CNN Money must have some seriously arithmetic-impaired copy editors. If it is true that “most [professors] make about half” of $550,000, then $225,000 a year is below average salary for a college professor. 2 I cannot begin to tell you how much I wish this were true, my job’s #2 ranking nothwithstanding. My guess is that CNN Money means that most university presidents make about half of $550,000. 3 On the same page, CNN Money summarizes that the “average salary” of a college professor is $81,500, which might be closer to the mark if one includes the salaries of professors who teach in schools of business, economics, law, and medicine. However in schools of Arts and Sciences, and in humanities departments especially, professors make well below this figure. $200,000 is how much the most highly paid (and most famous) professors of English make (hint: none of them teach in the Ohio University English Department). At Ohio University, starting pay for an assistant professor of English is between $44,000 and $50,000 and yearly raises are smaller than 2% which is not enough to keep up with inflation.

There are many things that rock about being an English professor, but I will tell you now that pay is not one of them. Oh, and since I can hear it tick every time I press a letter on my keyboard, the tenure clock thing sucks pretty hard, too.
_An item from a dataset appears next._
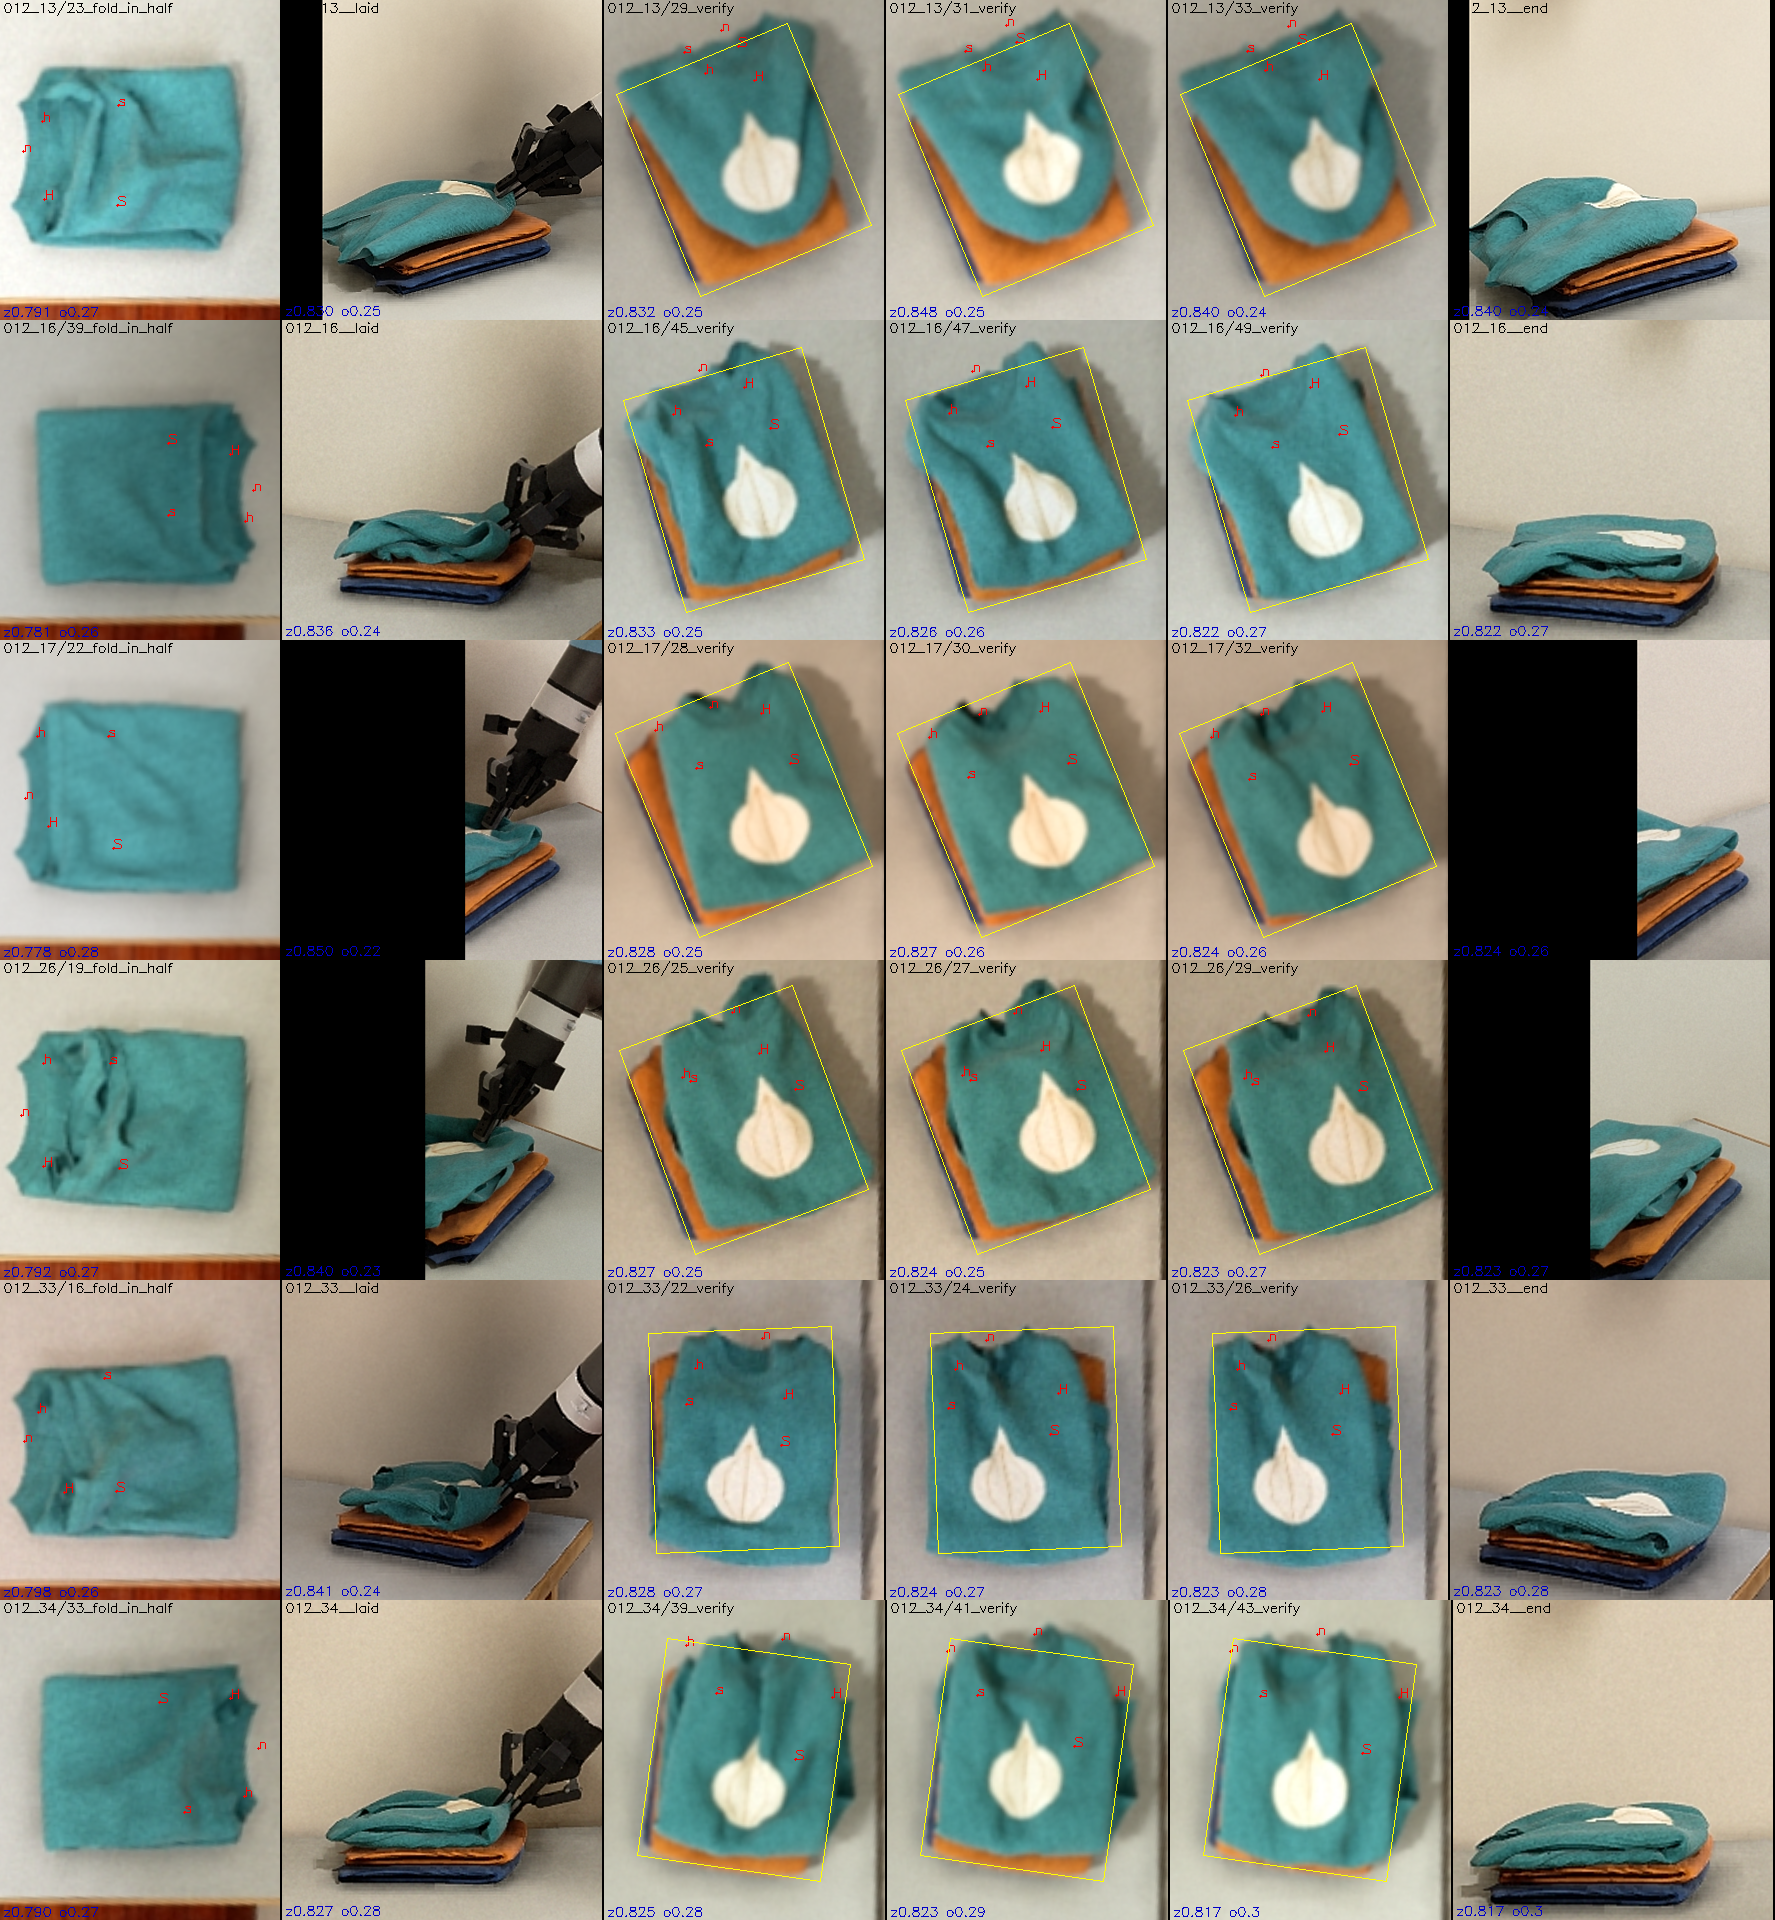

UPDATE: embedded in a graphic titled “Working Really Hard For the Money CNN Money provides a truth-in-ranking caveat that there are “a few careers where the time and money invested to qualify for a position can be disproportionately high to the pay.” There, CNN Money details that an “Assistant professor, liberal arts” can expect annual earnings of $44,300. Architects get the worst of it at $34,000, with medical research scientists not much better off at $35,520 per annum.

The part that really caught my attention was the admission that there are a class of jobs that

may require a great deal of time and money in graduate education, offer working conditions that only passion can excuse, and there may be such a long run for the roses that you forfeit prime working and child-bearing years just to achieve a salary that college peers were earning a decade earlier.

end of article

Notes

1 A side-effect of this freedom is that sometimes I have to engage in distasteful research. For example, Dawn of the Dead (Romero 1978) was great when I was 15 years old, but now I'm more sensitive to violence graphic and otherwise. A few nights ago just before bedtime, I lay down with Max Brooks's 2003 The Zombie Survival Guide: Complete Protection From the Living Dead and after reading “the main reason zombies tend to stay in cities instead of fanning out into the countryside is because an urban zone holds the highest concentration of prey” (16) I had to put the book down. I lay in my bed at 3:30 am, comforting myself by asking, “If the dead started reanimating, why would they come to my house of all houses?” Of course, this line of thinking doesn't work for the psychoanalytically-inclined because the answer to that question is the question “If the dead started reanimating, why wouldn't they come to my house?”

2 Elsewere, CNN Money does have more accurate data on professors’ salaries.

3 NB: It is possible to be a university president without have ever having been a university professor.

Work Cited

Brooks, Max. The Zombie Survival Guide: Complete Protection From the Living Dead. New York: Three Rivers Press, 2003.